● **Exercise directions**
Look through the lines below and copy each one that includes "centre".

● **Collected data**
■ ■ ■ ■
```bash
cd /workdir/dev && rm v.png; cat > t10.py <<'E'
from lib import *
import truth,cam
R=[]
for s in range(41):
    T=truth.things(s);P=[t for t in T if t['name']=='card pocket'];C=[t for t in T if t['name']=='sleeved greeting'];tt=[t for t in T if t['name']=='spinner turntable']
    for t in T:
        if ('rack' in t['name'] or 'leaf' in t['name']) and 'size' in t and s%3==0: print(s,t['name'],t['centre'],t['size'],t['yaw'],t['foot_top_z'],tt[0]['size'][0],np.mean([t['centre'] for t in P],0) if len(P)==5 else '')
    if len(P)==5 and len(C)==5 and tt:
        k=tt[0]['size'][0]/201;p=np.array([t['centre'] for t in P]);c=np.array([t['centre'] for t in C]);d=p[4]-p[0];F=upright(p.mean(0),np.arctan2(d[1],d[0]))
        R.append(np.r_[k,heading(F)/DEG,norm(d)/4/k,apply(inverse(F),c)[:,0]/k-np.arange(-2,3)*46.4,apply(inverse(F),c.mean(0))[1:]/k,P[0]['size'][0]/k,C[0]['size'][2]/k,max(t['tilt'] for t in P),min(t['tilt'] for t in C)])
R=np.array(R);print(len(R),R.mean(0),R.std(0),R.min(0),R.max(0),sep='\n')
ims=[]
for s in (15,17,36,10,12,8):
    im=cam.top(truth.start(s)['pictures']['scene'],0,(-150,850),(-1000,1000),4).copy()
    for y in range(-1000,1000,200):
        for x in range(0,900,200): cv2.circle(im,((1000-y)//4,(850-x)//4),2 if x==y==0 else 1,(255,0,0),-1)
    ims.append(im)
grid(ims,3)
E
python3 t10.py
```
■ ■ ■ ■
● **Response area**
        if ('rack' in t['name'] or 'leaf' in t['name']) and 'size' in t and s%3==0: print(s,t['name'],t['centre'],t['size'],t['yaw'],t['foot_top_z'],tt[0]['size'][0],np.mean([t['centre'] for t in P],0) if len(P)==5 else '')
        k=tt[0]['size'][0]/201;p=np.array([t['centre'] for t in P]);c=np.array([t['centre'] for t in C]);d=p[4]-p[0];F=upright(p.mean(0),np.arctan2(d[1],d[0]))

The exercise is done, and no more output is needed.